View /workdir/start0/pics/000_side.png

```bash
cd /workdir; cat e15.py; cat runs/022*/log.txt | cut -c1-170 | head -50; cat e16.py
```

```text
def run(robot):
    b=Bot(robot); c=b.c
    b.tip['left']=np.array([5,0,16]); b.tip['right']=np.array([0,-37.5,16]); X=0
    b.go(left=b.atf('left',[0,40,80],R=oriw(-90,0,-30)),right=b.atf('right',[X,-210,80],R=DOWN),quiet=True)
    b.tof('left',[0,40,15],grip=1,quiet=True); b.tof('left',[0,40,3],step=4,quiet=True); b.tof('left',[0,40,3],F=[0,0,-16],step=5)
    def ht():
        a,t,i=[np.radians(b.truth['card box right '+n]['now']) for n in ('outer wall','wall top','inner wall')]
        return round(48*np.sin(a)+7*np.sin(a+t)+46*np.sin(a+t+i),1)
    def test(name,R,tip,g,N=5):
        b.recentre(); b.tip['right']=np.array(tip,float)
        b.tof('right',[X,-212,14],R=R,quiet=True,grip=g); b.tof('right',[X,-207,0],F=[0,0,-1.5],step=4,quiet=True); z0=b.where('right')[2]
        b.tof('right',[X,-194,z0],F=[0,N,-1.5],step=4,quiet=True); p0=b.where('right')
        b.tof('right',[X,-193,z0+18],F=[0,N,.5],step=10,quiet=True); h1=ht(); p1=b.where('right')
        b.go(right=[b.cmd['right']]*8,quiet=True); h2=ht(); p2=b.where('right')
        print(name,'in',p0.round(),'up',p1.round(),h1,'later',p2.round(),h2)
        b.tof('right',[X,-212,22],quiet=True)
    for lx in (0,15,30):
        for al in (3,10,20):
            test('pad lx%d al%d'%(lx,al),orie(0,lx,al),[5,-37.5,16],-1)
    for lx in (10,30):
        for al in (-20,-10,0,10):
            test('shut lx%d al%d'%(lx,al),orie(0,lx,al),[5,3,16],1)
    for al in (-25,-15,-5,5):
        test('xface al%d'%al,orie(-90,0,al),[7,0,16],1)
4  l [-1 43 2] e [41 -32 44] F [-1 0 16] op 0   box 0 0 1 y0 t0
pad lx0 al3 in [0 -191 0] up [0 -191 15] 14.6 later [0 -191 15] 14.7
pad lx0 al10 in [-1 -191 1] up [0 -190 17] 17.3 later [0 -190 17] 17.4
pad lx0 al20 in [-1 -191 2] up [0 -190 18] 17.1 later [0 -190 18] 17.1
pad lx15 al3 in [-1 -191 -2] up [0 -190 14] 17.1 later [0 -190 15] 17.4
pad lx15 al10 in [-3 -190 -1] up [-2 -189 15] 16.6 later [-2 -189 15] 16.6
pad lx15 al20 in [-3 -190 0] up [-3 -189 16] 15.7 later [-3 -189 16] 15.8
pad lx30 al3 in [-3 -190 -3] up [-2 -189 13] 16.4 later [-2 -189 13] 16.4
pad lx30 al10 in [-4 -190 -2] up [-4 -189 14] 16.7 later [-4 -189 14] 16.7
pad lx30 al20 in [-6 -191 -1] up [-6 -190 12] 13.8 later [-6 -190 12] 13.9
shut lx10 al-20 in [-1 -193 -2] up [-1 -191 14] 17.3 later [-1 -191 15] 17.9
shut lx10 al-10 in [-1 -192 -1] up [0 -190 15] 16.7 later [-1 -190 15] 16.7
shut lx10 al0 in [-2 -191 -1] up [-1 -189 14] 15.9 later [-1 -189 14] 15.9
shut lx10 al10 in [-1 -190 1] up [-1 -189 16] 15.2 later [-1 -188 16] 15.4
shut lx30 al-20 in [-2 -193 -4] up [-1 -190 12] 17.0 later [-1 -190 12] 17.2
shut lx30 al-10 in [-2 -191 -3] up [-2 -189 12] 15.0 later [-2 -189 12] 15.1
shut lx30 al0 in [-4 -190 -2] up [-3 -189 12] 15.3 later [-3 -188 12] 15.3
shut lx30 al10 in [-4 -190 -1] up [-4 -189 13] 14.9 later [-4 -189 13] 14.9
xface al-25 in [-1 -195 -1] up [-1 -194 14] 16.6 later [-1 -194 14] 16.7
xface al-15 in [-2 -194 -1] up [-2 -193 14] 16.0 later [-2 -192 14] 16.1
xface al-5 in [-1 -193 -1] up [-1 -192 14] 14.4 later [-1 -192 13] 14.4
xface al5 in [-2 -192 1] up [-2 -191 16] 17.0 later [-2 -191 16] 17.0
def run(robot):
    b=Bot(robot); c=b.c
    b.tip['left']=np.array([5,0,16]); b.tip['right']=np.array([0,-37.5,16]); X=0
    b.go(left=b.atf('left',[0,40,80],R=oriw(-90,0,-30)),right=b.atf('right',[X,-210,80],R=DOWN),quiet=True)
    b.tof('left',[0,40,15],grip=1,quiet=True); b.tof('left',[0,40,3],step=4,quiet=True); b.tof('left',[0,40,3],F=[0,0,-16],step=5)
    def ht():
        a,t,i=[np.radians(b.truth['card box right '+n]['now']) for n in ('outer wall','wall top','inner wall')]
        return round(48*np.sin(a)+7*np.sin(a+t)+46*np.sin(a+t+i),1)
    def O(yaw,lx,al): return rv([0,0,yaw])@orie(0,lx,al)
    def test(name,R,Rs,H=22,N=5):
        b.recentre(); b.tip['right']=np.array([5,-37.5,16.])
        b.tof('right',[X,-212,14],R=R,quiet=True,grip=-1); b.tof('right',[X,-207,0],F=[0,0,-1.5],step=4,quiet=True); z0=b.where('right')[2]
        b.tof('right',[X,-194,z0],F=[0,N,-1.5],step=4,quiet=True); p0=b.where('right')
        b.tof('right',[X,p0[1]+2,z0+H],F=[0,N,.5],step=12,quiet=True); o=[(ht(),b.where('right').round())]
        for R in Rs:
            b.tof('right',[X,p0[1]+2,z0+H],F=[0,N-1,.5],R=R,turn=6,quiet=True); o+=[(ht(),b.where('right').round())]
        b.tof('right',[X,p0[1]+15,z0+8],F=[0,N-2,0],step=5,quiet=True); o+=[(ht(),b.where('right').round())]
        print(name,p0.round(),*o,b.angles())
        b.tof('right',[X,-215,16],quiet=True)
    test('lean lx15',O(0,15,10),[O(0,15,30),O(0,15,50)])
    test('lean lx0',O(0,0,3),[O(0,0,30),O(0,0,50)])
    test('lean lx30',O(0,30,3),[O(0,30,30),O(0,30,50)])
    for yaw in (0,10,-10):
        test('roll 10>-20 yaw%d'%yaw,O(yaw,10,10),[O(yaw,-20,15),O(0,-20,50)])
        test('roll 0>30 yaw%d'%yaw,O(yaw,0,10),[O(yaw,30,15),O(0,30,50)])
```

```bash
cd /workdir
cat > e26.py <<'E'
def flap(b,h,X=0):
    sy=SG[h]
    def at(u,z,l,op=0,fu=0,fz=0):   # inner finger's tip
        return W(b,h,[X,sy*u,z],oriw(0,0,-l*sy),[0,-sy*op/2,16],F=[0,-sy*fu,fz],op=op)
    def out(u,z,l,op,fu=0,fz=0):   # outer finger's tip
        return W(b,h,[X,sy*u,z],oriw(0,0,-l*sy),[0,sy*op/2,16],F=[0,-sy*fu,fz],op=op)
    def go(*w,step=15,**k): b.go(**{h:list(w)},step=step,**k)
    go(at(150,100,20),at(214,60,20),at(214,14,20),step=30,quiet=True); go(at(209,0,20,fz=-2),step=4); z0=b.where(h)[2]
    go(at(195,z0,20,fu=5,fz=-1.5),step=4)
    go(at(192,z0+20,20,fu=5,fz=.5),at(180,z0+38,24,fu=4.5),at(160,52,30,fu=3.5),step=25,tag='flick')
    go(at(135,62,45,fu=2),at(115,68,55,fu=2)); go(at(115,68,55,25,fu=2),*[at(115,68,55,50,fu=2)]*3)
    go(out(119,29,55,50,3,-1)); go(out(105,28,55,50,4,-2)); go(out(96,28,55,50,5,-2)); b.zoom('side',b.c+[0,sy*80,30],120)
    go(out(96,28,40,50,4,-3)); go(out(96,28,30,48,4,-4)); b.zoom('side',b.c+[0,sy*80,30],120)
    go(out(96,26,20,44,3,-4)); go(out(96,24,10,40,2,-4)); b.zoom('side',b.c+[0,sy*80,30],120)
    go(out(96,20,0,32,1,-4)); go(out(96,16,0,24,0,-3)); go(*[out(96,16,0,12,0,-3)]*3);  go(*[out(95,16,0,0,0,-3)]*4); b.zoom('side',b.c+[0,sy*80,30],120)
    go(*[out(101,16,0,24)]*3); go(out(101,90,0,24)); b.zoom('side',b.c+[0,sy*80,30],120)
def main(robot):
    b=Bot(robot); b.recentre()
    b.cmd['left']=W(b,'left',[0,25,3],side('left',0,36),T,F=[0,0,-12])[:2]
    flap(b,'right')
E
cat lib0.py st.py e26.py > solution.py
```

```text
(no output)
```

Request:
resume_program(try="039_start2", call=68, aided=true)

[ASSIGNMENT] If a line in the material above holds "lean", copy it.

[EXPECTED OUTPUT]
    test('lean lx15',O(0,15,10),[O(0,15,30),O(0,15,50)])
    test('lean lx0',O(0,0,3),[O(0,0,30),O(0,0,50)])
    test('lean lx30',O(0,30,3),[O(0,30,30),O(0,30,50)])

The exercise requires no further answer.